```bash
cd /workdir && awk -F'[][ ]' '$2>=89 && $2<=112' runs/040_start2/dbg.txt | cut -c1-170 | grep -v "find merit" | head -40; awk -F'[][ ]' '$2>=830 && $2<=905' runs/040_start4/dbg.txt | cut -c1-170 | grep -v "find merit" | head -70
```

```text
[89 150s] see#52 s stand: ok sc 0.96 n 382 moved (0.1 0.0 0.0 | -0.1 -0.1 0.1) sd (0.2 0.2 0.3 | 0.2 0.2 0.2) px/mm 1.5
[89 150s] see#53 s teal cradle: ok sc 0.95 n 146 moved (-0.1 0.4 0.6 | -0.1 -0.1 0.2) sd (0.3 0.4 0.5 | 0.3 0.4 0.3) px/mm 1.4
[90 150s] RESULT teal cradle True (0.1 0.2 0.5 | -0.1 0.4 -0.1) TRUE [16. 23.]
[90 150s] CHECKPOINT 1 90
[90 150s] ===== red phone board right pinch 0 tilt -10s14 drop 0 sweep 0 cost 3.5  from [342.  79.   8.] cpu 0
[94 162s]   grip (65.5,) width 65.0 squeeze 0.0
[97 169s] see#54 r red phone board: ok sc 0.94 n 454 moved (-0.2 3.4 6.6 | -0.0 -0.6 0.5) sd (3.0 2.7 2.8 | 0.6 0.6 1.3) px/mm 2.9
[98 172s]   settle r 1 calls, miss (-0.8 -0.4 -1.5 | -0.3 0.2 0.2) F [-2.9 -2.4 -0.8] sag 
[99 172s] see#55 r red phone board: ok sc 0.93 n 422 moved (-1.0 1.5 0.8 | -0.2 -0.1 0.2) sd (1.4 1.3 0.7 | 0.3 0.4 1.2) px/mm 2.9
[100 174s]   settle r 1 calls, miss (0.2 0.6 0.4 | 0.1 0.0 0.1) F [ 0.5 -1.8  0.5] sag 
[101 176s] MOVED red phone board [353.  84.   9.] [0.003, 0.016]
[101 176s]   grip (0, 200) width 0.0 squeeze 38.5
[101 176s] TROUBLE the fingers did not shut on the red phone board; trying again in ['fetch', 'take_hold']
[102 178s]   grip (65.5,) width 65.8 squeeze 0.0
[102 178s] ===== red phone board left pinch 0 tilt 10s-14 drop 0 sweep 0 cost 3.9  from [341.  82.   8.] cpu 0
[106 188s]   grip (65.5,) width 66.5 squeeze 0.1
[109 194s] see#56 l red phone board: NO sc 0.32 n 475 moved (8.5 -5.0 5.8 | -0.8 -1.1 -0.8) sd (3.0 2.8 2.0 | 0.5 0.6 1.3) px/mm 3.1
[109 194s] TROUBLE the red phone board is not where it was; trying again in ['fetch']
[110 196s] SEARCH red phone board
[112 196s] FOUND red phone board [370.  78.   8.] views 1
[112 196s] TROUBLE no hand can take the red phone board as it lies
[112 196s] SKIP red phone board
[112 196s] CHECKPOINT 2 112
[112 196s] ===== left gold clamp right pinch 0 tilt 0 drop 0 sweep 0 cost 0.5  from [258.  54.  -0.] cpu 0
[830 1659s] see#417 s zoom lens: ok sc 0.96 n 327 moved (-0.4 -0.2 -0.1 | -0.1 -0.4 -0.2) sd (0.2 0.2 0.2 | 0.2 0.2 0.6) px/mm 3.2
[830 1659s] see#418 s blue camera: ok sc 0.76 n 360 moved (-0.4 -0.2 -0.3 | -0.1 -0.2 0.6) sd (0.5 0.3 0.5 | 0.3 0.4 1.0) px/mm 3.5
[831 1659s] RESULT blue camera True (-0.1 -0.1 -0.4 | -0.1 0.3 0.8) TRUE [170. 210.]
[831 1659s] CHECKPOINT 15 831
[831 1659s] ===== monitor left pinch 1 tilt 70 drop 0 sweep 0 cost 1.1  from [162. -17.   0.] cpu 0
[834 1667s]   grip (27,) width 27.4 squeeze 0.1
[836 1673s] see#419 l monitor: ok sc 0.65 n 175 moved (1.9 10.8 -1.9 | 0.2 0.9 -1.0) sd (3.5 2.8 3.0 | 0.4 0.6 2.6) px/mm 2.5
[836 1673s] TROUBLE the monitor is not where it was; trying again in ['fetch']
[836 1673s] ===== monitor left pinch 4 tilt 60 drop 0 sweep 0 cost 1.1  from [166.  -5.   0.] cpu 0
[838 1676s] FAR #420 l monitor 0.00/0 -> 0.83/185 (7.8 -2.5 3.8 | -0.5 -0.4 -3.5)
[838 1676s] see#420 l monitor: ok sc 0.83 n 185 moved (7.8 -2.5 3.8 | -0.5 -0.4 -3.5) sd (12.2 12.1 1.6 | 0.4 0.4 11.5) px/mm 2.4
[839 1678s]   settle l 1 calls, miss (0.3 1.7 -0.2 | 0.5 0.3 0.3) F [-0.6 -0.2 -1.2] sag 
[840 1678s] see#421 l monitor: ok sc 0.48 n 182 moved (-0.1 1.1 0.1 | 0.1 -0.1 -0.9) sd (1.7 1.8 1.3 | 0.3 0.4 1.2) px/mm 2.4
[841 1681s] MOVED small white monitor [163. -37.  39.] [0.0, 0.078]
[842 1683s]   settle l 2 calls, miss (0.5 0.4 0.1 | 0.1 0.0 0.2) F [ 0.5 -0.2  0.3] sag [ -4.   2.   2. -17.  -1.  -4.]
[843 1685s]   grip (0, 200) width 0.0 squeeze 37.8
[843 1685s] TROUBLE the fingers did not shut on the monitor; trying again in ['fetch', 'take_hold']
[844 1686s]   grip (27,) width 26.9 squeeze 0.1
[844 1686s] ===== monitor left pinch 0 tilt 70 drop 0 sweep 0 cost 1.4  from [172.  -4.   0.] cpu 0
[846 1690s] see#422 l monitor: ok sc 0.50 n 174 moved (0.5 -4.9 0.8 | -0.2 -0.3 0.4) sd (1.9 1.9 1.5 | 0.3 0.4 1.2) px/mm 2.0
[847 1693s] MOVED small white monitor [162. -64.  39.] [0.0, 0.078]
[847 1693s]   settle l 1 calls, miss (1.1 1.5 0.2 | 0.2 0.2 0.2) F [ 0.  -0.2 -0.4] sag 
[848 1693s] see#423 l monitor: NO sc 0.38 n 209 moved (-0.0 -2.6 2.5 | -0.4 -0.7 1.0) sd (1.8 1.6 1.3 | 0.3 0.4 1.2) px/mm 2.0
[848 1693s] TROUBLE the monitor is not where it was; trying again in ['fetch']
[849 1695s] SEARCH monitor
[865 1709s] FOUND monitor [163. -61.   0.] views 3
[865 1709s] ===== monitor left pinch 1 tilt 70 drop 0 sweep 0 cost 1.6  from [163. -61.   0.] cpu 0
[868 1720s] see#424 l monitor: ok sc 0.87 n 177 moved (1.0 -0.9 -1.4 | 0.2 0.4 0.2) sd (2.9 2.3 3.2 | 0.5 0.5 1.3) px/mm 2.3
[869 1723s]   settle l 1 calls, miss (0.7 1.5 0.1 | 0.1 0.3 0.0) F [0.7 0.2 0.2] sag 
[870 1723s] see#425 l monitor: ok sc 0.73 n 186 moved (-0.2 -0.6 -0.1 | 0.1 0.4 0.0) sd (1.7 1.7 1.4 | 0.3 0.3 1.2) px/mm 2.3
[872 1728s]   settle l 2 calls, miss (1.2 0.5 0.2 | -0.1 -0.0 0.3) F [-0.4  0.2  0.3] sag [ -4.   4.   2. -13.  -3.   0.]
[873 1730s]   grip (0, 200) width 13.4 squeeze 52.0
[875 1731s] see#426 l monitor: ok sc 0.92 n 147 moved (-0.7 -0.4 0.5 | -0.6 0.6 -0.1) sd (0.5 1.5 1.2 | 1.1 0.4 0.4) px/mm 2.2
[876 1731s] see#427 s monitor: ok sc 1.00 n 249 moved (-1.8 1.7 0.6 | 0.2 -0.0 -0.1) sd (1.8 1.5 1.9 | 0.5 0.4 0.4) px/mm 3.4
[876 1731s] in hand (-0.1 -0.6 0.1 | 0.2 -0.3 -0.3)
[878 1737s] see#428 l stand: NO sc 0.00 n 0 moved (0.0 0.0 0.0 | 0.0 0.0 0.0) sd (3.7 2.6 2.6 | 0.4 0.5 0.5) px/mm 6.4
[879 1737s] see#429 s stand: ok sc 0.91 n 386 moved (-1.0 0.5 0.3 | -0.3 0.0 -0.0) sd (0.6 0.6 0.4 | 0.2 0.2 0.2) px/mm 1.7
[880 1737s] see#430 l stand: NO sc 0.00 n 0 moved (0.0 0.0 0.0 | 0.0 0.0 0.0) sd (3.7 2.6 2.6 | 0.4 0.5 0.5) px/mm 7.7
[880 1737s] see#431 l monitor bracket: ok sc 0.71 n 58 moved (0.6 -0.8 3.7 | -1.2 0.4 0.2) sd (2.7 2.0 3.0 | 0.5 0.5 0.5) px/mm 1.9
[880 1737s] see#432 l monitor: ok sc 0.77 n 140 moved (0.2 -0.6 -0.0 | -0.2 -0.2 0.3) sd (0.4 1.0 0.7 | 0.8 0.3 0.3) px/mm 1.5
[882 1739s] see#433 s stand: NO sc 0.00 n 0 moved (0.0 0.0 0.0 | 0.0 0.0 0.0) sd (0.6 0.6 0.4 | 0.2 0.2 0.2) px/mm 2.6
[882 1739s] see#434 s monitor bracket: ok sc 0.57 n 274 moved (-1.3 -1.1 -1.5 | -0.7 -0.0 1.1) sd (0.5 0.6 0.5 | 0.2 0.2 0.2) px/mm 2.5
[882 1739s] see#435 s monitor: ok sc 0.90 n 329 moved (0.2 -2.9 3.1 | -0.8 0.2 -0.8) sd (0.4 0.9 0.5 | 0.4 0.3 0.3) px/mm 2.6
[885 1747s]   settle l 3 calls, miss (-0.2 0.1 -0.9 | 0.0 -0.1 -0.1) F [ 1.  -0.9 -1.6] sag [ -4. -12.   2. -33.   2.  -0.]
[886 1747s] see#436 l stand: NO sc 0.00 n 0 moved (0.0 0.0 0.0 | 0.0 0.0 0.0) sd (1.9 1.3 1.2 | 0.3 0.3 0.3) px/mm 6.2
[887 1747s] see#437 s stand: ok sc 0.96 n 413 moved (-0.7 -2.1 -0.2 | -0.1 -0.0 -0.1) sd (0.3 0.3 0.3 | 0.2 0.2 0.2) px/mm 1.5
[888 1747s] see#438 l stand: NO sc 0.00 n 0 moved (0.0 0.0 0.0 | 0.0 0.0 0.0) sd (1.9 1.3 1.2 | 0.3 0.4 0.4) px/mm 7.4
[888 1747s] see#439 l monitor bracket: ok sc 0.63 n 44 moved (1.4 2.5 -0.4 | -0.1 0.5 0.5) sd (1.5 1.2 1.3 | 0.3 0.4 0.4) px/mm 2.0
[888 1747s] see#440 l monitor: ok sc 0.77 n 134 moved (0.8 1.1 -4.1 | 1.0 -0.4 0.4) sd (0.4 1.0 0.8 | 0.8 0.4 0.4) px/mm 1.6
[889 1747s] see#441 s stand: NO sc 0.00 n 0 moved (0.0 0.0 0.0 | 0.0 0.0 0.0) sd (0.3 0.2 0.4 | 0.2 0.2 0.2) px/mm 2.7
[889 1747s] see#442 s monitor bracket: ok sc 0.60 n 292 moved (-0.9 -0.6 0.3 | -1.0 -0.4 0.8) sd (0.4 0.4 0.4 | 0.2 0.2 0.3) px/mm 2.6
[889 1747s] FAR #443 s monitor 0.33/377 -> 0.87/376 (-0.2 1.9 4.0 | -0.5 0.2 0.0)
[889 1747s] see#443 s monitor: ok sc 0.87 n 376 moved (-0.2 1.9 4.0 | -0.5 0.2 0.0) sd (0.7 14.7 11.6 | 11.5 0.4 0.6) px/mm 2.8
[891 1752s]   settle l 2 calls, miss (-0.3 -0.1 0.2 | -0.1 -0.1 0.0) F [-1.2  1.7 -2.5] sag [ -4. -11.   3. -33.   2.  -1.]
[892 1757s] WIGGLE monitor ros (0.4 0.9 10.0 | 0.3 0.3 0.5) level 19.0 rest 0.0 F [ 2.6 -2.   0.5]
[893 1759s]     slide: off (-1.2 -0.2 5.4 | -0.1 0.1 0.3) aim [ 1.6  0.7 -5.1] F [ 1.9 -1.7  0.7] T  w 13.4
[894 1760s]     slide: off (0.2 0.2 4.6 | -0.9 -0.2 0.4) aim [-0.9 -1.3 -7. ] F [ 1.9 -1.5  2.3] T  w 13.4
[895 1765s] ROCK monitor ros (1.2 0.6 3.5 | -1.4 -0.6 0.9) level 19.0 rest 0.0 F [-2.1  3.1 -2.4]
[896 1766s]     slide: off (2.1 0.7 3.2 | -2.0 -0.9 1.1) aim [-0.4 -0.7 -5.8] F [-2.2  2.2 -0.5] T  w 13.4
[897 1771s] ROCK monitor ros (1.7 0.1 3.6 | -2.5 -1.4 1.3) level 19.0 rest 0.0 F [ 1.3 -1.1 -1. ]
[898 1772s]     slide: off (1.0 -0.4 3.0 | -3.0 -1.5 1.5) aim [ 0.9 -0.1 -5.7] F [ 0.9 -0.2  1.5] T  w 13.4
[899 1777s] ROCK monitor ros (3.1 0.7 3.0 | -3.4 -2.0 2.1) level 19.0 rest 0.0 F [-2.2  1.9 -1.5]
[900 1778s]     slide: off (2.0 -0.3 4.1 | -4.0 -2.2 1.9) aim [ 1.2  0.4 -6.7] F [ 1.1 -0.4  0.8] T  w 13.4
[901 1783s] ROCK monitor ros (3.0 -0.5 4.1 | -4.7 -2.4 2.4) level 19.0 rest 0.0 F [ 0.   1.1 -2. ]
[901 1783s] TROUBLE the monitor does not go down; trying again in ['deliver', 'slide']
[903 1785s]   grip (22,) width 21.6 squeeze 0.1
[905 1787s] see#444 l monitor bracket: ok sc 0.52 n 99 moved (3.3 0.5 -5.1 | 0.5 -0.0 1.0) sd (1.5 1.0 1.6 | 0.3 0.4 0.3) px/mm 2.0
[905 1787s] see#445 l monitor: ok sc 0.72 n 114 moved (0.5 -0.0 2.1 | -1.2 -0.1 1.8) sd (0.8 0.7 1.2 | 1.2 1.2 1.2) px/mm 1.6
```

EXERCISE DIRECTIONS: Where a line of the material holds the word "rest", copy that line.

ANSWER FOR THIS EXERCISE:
[892 1757s] WIGGLE monitor ros (0.4 0.9 10.0 | 0.3 0.3 0.5) level 19.0 rest 0.0 F [ 2.6 -2.   0.5]
[895 1765s] ROCK monitor ros (1.2 0.6 3.5 | -1.4 -0.6 0.9) level 19.0 rest 0.0 F [-2.1  3.1 -2.4]
[897 1771s] ROCK monitor ros (1.7 0.1 3.6 | -2.5 -1.4 1.3) level 19.0 rest 0.0 F [ 1.3 -1.1 -1. ]
[899 1777s] ROCK monitor ros (3.1 0.7 3.0 | -3.4 -2.0 2.1) level 19.0 rest 0.0 F [-2.2  1.9 -1.5]
[901 1783s] ROCK monitor ros (3.0 -0.5 4.1 | -4.7 -2.4 2.4) level 19.0 rest 0.0 F [ 0.   1.1 -2. ]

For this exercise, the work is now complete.